Peter George, a turnaround specialist and experienced corporate executive and director, joined the Retail Food Group board in September 2018 and was appointed executive chairman two months later.
George can be credited with saving the company from collapse, as he navigated Retail Food Group’s debt, regulatory investigations and operational problems between 2019 and 2024.
With the appointment of Matthew Marshall as CEO in July 2024, George relinquished operational responsibilities while remaining as chairman.
A return to the Executive Chairman role was necessary in September 2025 after Marshall departed from the company, as it continued to struggle financially.
George was yet again crucial to stabilising Retail Food Group, let alone achieving sustainable growth.
As a public company listed on the Stock Exchange, Retail Food Group has for the past eight years relied on George’s credibility and capability to maintain financial support and franchisee confidence.
And there is the problem for Retail Food Group – what does the future look like with George?
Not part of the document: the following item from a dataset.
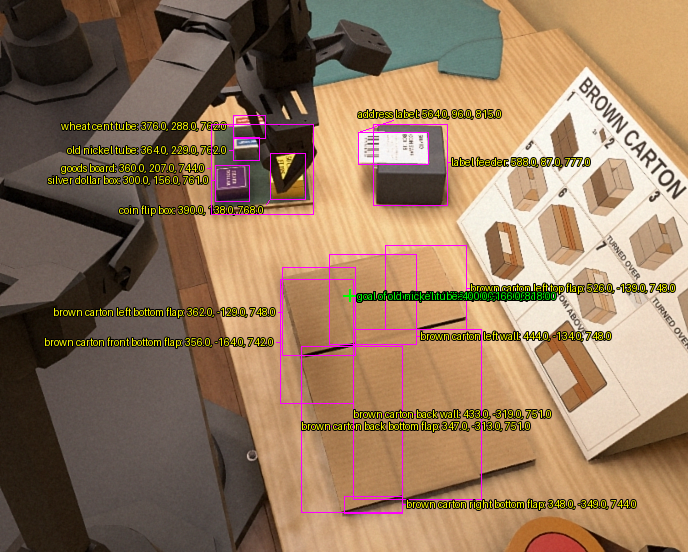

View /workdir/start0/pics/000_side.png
From its creation in 1989, the company believed a successful franchise system needed operational scale, and it pursued acquisitions and master franchise agreements overseas and tapped investors on the Stock Exchange to achieve that objective.
But Retail Food Group remains a small-cap entity, with a market capitalisation of $62 million, while its enterprise value is reportedly $223 million, a sum that is less than the cost of its various acquisitions over nearly two decades.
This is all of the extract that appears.